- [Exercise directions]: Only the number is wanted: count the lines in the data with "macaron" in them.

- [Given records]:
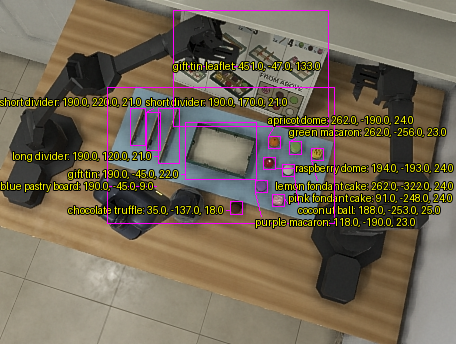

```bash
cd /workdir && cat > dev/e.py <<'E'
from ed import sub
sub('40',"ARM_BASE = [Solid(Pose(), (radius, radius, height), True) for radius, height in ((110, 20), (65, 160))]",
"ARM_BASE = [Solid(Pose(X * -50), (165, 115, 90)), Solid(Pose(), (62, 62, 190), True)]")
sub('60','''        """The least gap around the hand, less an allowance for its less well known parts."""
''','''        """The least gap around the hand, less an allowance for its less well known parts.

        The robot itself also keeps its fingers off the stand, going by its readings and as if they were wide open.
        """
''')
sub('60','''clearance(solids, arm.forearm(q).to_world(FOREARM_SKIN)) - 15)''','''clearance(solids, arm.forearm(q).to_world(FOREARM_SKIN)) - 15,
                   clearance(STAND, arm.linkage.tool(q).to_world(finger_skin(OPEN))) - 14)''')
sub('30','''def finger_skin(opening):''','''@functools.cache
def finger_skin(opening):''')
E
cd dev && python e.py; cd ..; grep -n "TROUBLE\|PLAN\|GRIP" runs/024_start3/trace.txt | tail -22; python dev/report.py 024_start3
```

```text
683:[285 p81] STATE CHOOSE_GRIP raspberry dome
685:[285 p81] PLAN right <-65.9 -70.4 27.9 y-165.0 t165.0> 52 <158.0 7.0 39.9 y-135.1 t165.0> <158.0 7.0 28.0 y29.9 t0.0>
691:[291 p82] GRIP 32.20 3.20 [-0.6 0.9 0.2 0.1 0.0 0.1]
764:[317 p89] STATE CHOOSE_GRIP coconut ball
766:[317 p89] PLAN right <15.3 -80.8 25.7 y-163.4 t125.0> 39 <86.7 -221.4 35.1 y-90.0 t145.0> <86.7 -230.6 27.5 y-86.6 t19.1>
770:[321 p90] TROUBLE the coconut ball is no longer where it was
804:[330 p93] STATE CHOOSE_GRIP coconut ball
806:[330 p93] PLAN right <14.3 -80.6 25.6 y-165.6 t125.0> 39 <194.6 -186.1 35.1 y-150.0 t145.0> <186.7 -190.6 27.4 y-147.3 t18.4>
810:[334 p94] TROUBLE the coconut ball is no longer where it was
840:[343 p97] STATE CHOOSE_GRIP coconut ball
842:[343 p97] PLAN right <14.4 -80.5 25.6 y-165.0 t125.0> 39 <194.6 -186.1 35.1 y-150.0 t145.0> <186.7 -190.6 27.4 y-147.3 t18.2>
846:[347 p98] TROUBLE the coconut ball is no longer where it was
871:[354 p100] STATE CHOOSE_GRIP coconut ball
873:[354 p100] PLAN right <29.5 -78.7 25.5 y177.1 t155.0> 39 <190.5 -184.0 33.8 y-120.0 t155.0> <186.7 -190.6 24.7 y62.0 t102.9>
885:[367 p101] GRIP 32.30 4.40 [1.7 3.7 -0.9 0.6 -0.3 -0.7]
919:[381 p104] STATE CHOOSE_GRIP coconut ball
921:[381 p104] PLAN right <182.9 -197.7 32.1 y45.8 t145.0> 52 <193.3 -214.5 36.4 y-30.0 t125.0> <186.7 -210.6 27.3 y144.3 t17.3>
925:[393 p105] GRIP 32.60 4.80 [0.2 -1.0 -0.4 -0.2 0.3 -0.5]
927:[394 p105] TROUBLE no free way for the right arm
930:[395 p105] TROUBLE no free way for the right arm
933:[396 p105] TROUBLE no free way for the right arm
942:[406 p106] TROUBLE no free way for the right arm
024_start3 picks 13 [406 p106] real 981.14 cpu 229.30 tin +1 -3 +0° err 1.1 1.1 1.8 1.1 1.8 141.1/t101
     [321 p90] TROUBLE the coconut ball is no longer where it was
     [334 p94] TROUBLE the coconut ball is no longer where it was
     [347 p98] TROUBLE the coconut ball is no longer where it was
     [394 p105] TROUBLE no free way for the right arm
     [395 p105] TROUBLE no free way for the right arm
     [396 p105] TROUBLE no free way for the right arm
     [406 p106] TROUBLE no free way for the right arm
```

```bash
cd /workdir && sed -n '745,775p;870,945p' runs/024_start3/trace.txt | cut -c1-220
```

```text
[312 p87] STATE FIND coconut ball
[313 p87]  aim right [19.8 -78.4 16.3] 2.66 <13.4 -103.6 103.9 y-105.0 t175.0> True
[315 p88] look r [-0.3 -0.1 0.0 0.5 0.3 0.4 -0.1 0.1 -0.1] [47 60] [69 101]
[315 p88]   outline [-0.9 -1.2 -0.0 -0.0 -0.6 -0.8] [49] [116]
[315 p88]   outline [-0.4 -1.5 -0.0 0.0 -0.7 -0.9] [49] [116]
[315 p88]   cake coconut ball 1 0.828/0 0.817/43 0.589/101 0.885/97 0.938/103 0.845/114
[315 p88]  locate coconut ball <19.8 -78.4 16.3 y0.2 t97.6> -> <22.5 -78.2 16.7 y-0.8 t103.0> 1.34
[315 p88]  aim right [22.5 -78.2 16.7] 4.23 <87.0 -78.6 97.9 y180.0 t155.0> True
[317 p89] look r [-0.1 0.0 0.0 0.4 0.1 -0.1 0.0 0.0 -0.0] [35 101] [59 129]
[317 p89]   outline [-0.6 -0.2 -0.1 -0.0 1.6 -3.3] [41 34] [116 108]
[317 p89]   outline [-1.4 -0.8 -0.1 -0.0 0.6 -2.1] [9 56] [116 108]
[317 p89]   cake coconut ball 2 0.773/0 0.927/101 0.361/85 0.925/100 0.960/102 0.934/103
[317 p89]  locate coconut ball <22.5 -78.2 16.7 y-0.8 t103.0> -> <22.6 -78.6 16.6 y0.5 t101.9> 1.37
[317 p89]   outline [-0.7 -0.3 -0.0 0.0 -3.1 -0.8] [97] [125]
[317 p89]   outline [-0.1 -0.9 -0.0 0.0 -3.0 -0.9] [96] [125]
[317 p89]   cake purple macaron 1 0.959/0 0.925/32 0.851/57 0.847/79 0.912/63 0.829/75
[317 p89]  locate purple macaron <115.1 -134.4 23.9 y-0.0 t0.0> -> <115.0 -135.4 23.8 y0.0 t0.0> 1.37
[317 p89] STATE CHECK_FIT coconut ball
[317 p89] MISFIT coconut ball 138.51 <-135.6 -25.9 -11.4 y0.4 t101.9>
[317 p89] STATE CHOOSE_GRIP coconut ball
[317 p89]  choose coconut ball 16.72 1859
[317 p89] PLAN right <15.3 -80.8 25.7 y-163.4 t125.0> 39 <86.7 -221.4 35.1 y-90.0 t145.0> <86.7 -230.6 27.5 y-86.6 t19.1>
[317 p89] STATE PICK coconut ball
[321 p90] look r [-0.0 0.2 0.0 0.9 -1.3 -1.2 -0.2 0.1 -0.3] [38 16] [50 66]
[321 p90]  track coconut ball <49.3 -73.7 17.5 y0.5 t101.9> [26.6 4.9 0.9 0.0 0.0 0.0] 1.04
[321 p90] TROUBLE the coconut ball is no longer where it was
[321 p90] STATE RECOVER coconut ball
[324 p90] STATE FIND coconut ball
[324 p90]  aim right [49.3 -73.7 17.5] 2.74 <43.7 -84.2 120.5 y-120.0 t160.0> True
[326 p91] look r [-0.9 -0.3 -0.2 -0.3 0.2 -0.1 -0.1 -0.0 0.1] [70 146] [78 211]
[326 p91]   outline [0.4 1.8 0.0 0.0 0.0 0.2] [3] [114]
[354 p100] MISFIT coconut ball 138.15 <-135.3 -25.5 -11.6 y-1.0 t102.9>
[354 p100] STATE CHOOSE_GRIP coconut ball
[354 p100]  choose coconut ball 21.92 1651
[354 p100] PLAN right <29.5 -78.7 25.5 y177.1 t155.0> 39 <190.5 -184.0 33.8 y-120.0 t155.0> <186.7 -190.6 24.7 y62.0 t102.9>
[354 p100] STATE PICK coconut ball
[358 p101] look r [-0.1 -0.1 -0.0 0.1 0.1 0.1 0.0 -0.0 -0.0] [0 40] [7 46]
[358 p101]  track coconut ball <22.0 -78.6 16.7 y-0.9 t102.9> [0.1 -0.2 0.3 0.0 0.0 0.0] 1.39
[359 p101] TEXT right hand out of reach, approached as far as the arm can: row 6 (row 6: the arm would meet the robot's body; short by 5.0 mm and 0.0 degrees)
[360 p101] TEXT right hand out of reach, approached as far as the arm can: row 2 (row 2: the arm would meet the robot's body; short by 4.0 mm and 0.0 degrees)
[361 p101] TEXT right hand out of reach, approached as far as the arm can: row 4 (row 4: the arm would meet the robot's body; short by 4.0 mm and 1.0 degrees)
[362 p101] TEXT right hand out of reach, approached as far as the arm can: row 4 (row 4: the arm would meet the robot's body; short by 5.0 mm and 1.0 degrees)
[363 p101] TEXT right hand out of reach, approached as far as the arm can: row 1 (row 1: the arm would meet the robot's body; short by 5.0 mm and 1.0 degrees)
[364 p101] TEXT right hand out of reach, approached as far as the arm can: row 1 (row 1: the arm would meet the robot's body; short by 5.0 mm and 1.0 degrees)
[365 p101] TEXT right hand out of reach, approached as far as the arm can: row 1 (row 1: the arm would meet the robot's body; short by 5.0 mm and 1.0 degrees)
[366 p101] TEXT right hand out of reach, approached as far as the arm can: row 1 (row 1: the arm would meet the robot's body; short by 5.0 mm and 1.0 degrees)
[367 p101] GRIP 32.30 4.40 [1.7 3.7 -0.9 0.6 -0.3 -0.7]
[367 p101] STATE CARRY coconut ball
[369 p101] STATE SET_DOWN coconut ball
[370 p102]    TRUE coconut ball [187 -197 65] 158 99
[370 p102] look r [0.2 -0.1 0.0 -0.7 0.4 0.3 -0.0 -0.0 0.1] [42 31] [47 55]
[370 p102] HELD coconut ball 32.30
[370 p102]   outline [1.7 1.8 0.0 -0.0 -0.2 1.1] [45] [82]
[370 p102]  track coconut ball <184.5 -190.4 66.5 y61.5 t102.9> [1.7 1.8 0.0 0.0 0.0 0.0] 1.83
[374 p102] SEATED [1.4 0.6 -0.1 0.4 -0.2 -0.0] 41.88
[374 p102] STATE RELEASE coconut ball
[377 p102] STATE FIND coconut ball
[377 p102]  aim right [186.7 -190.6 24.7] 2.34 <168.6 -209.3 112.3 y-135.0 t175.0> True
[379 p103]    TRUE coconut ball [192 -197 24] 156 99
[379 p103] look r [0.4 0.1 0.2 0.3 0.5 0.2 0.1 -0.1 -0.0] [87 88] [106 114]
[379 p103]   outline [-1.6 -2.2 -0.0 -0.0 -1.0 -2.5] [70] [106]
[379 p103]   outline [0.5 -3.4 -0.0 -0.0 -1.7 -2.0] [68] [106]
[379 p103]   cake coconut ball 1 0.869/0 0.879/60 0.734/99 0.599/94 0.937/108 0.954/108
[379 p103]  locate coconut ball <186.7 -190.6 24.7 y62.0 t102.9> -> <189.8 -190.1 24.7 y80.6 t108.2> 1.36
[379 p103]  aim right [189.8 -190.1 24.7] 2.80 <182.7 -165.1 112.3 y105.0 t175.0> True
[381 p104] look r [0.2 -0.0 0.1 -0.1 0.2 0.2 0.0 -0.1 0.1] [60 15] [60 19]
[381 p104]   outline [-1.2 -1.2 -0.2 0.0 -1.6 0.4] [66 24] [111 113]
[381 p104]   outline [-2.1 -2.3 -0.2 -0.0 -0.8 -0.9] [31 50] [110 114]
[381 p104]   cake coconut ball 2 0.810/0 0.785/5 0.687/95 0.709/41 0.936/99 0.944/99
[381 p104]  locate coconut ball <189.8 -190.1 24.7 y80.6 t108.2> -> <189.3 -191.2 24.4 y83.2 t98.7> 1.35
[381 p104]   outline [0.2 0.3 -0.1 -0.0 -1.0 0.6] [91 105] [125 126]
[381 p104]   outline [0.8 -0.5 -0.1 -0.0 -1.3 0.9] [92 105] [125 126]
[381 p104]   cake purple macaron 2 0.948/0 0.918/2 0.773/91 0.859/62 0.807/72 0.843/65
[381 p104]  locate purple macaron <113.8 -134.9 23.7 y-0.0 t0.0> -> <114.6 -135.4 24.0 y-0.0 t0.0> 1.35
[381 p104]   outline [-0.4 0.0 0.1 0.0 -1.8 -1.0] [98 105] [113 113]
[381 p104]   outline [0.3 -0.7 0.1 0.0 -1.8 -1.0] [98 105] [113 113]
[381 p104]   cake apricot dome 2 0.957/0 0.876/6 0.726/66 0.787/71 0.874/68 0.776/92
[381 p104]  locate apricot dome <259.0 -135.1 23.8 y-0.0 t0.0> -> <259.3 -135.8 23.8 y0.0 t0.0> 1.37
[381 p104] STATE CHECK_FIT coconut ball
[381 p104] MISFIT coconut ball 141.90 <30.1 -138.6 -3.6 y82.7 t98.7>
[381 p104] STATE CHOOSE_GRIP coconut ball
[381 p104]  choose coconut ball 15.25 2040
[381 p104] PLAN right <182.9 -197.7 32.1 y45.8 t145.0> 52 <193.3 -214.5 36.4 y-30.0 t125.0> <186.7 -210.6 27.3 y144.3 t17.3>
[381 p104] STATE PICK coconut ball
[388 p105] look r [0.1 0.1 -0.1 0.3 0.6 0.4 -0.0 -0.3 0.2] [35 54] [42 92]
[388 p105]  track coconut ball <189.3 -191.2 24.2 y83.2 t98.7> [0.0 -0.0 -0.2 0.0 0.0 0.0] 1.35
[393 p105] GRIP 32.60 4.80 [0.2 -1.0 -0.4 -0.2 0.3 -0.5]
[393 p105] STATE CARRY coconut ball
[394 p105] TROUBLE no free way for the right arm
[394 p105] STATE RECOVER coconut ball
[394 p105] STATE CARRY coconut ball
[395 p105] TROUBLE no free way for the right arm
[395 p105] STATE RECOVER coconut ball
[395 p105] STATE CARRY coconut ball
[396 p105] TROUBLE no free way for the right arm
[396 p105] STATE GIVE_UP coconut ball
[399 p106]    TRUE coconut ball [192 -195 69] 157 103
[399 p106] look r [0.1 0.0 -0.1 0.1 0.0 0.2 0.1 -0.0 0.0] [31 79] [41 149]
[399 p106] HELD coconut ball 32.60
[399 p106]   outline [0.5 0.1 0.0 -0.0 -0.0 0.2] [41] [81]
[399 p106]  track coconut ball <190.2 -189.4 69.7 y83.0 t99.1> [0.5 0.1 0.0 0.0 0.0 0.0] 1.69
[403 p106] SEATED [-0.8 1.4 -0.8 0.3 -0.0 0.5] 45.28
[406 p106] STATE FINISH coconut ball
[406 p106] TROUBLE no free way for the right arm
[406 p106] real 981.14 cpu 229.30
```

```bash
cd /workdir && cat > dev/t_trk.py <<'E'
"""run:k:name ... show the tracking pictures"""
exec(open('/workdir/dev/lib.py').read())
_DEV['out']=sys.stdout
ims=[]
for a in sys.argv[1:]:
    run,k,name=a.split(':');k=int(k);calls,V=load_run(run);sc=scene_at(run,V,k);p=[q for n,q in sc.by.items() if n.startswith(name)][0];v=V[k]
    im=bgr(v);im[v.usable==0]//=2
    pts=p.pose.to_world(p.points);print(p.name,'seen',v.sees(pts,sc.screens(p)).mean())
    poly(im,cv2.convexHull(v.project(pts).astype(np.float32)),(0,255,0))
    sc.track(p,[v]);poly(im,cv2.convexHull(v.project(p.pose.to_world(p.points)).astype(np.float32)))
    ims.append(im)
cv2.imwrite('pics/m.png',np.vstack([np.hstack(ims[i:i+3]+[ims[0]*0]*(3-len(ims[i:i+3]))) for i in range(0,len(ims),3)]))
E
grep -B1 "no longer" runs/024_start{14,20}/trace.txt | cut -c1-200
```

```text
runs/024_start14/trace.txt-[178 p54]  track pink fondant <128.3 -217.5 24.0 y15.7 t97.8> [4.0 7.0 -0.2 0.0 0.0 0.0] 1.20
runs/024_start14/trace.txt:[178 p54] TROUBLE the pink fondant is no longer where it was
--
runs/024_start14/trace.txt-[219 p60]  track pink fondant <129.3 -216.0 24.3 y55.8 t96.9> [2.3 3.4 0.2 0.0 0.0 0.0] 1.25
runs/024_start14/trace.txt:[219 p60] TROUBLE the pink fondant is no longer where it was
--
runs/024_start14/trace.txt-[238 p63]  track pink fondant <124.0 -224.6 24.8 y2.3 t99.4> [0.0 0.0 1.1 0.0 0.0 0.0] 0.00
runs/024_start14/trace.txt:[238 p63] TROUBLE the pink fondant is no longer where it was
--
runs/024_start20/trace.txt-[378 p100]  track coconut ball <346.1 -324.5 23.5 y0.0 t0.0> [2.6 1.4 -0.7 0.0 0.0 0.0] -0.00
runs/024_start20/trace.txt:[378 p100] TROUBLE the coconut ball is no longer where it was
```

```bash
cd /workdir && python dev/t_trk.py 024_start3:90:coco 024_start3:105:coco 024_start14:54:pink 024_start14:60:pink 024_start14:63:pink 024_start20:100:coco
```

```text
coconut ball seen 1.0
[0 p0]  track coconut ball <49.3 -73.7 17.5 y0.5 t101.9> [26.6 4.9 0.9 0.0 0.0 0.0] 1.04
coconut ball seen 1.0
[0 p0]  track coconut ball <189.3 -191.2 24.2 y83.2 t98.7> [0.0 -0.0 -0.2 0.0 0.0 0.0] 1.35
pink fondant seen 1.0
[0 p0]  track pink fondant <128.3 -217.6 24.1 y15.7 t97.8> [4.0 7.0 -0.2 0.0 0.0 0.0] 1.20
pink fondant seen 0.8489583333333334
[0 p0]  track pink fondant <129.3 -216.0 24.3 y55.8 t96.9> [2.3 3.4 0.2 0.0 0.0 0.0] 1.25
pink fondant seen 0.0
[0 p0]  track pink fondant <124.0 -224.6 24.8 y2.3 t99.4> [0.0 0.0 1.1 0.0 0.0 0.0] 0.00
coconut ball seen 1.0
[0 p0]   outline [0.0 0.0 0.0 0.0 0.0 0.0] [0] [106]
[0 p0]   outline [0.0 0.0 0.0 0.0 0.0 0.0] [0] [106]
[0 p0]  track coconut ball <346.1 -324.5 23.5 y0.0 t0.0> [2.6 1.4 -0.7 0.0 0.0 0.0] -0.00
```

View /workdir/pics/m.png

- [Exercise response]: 4